Thursday, July 24, 2014


Totenheer - Wüetisheer
BergStolz, 2013
Genre: Black Metal

1. Verachtung deiner Geburt
2. Pest - Prättigau 1629
3. So Mischt der Teufel die Karten
4. Phantom Beasts
5. Die Schwarze Flut
6. S'Wüetisheer
7. Kerker
8. Der Aussätzige

This is sort of a random purchase on my behalf. Totenheer are a new band out of Switzerland. Apparently starting in 2010, but they haven't released any material until this full-length. The cover of the album caught my eye at first and then I went and checked out some samples. They sounded like a fairly solid Black Metal band and worth checking out in more detail. I've really enjoyed a lot of the Black Metal coming out of Switzerland lately, so I was eager to find more music from that region.

For some reason Totenheer strikes me as a rather young band and that goes for their members too. I have no idea how old they are or how long they've been working in the Black Metal scene. However, "Wüetisheer", comes off as an album that is a great collection of influences. It is, by no means an amateur release, so don't get that impression. This sounds like a solid and professional piece of Black Metal. The songwriting just feels young, as in they are sticking with very tried and true methods to craft their songs. There's nothing that really hooks me in other than the initial reaction of "these guys sound pretty good." The songwriting has moments where they are very good, but I think the project still needs more development before they really harness their own sound. I would really like to see them do more of the atmospheric elements on "Pest Prättigau 1629" on future developments.

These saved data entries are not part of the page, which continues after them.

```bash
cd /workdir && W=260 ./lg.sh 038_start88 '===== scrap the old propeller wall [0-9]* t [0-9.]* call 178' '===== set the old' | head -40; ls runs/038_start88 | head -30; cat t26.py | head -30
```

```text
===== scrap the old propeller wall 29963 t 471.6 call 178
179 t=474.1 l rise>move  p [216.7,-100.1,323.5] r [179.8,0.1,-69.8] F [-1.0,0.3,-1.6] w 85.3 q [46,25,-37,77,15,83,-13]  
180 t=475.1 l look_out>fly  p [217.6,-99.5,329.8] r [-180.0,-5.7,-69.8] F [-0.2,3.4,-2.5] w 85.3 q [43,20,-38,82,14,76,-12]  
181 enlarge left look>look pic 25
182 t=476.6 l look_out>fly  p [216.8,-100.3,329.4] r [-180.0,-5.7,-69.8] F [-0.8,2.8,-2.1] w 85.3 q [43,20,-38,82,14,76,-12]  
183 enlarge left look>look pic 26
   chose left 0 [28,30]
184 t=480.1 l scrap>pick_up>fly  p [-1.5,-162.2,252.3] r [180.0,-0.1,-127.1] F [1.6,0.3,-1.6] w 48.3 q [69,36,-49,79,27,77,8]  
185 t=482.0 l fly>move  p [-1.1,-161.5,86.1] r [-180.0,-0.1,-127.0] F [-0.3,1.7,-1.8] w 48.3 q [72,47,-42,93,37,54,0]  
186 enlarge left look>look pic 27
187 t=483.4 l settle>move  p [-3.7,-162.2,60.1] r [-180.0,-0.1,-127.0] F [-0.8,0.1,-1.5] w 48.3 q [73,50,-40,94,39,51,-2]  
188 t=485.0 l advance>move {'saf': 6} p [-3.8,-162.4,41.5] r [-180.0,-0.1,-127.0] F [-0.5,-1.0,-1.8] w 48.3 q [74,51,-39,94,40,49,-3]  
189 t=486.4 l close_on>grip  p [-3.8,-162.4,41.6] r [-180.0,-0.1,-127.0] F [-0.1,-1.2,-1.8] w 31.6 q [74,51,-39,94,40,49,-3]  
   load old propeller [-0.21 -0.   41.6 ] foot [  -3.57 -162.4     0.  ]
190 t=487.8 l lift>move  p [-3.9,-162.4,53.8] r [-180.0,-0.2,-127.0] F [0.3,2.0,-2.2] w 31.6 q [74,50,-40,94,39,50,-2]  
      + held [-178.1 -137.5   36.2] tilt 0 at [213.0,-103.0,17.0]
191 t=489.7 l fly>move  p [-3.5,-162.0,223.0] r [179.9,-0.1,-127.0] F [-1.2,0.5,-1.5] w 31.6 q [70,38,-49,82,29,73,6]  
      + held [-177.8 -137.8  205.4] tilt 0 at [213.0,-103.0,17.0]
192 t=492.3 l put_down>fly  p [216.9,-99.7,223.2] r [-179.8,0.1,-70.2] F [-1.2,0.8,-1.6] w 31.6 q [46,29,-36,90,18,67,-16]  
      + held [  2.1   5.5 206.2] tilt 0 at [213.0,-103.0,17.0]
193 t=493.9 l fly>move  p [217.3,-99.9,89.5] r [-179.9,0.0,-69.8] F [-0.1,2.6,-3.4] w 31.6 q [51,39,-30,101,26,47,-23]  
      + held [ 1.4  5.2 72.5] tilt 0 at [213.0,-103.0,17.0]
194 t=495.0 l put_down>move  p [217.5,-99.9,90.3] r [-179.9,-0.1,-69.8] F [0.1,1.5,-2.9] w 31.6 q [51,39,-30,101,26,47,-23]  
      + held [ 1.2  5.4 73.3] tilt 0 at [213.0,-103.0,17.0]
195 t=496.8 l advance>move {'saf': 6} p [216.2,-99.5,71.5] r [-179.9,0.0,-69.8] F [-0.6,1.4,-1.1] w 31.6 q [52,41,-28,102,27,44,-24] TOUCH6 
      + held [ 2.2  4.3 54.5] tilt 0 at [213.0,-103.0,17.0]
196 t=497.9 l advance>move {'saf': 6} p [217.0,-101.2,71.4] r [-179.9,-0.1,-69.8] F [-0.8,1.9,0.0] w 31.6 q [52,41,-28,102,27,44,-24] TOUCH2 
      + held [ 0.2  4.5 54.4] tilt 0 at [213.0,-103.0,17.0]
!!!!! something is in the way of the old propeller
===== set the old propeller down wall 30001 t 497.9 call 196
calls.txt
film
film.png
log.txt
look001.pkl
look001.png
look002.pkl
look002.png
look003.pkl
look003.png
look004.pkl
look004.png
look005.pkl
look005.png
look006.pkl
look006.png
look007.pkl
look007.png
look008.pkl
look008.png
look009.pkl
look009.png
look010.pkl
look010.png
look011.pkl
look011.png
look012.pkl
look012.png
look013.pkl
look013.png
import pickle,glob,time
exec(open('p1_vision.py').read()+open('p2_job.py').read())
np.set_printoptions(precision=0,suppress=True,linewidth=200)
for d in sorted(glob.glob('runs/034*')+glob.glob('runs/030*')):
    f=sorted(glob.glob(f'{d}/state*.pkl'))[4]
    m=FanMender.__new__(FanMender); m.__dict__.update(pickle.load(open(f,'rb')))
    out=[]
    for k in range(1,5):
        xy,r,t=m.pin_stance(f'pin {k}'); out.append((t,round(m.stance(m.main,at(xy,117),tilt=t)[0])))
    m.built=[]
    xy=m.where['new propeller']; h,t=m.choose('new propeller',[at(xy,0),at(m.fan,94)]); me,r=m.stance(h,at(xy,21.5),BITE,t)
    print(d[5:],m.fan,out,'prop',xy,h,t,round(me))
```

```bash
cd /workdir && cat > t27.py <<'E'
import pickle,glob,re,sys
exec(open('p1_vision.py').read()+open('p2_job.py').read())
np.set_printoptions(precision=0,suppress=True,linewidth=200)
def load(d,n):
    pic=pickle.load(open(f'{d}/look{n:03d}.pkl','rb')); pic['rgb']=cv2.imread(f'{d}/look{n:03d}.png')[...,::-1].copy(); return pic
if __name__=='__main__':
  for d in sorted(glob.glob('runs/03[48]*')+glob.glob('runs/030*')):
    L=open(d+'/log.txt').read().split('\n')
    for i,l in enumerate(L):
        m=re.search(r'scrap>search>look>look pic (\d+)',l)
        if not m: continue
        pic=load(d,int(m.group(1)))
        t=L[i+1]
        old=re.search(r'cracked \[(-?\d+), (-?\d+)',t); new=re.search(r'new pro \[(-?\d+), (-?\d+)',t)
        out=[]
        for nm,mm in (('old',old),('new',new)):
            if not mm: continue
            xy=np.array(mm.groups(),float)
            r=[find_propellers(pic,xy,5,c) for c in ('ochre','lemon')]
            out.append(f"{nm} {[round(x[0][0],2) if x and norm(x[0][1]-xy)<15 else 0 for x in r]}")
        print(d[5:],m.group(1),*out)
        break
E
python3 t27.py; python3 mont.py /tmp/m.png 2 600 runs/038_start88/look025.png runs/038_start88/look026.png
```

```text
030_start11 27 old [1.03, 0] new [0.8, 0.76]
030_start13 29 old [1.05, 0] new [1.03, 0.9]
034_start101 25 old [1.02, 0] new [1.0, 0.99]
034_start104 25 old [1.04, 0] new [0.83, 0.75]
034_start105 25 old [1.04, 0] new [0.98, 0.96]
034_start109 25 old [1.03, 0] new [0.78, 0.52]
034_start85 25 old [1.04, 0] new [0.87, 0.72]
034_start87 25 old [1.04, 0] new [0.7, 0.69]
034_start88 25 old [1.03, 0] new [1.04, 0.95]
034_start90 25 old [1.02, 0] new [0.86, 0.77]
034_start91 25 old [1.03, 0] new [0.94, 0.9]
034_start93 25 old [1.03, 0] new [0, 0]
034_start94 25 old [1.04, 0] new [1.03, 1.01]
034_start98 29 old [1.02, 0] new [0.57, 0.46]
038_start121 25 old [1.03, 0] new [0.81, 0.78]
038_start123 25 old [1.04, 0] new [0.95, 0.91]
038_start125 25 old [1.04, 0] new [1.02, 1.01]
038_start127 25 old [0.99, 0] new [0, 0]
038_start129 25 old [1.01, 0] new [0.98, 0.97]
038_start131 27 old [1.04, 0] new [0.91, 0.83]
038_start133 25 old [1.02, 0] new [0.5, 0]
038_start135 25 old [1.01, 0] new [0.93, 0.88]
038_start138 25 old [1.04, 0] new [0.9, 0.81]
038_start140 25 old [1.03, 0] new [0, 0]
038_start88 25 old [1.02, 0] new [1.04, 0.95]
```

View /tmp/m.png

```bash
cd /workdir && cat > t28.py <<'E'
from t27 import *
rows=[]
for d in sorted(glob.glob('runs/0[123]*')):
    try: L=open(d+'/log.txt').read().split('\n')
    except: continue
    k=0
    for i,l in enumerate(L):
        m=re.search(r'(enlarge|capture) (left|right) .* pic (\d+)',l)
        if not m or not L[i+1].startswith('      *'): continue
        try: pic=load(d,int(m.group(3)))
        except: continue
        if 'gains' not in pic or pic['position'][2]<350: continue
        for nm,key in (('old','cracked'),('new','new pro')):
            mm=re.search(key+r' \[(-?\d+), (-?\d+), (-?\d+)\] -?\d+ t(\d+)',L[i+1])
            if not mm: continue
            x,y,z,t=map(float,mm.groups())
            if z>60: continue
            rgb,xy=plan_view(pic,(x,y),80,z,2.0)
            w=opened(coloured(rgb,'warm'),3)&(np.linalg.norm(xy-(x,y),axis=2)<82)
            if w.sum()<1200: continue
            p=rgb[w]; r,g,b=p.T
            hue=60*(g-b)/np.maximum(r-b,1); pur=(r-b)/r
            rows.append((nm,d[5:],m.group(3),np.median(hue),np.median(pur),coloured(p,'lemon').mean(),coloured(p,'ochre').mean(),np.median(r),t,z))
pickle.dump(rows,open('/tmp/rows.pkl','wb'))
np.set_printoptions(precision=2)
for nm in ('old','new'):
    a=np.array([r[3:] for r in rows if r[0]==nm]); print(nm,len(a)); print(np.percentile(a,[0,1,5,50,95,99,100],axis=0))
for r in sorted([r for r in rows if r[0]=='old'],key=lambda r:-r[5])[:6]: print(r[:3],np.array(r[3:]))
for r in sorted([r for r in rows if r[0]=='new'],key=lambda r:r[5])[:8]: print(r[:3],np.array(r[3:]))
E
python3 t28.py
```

They sound immensely haunting and have a very different feel when combined with their music. Despite the fact that has certainly been done before, it came off as a different aesthetic.

In the end I think Totenheer are in a class of very talented musicians who are learning how to mesh all their influences into one cohesive slab of immense Black Metal. They suffer from almost having too many influences, which is something I notice is very common with new bands these days. There is a lot of great Metal out there... but trying to touch on it all can give a song a bit of a disjointed feel because you are pulling the listener in too many directions at once. To Totenheer's credit they've managed to put all this together in a much more seamless fashion than other new artists I've come across. I'm definitely interested in what Totenheer produce as a follow-up to this release because it sounds like they have a lot of great potential.